4月30日 今仕込んでおきたい注目の銘柄 |
今日の相場とこれからの見通し
本日は日銀金融政策決定会合で政策金利の据え置きが決定されましたが、今回は1%への利上げを主張する反対票が3名に増加したことや、インフレ見通しが引き上げられたことが市場に微妙な警戒感を与えました。為替は一時1ドル=158円台後半まで円高方向に振れ、これが輸出関連株や指数全体の上値を抑える要因となりましたが、極端な円高には至らず、全体としては落ち着いた動きだった印象です。
また、中東情勢については依然として膠着状態が続いているものの、停戦状態自体は維持されており、最悪のシナリオが回避されていることは市場の安心材料となっています。

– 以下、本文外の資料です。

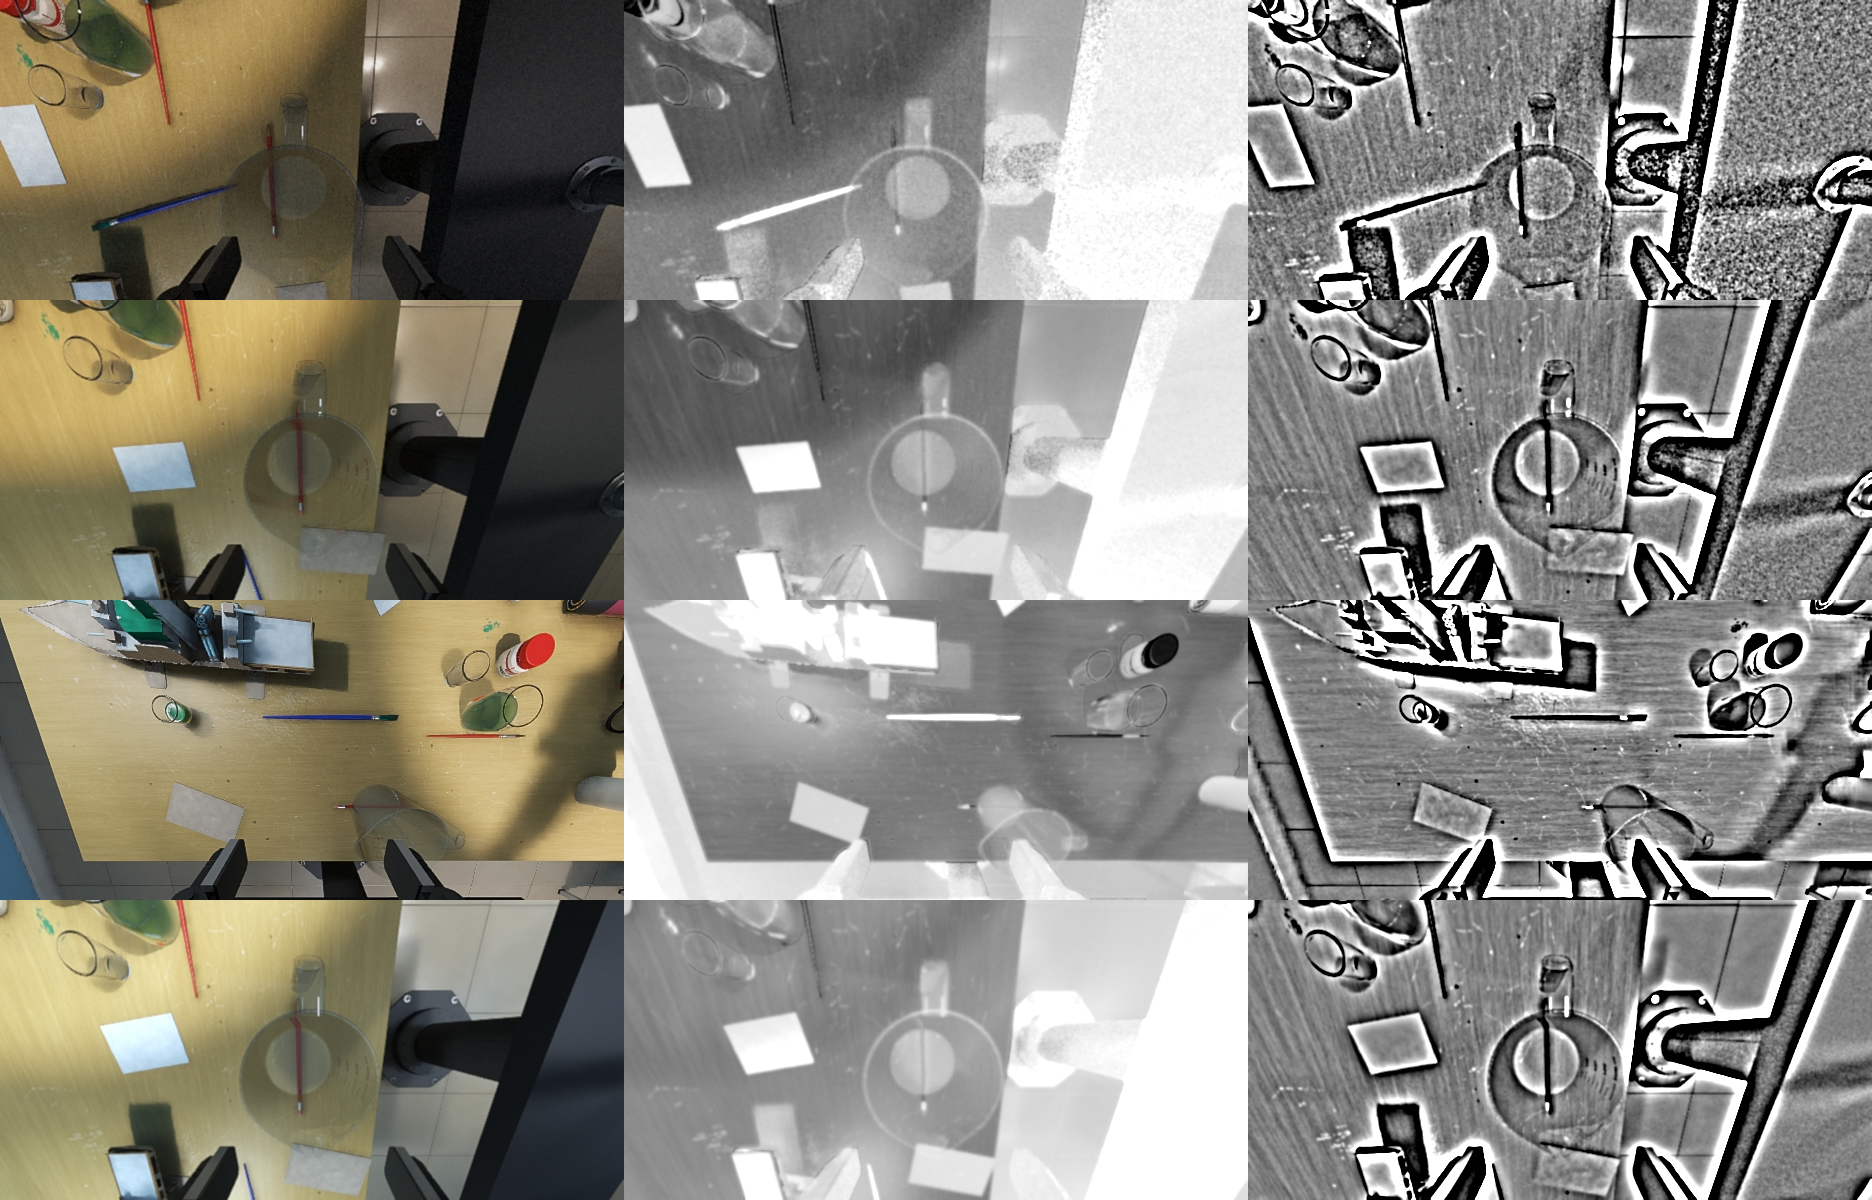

ただし、NY原油が98ドル台まで上昇していることから、エネルギー価格の高止まりが企業収益やインフレ圧力に与える影響については引き続き警戒が必要な状況です。海外では米国株が高安まちまちとなる中、ナスダックが過去最高値を更新するなどハイテク株への期待感は依然として強く、日本市場でも半導体やAI関連株への利益確定売りは見られたものの、押し目を狙う資金の存在は感じられます。
足元では国内企業の決算発表が本格化しており、好決算銘柄への個別物色が相場を下支えしている構図が続いています。日経平均が下落したにもかかわらずTOPIXが上昇している点は、相場の裾野が広がりつつあることを示しており、これまで指数を牽引してきた一部の銘柄から、より幅広い銘柄への資金シフトが起きている可能性を感じさせます。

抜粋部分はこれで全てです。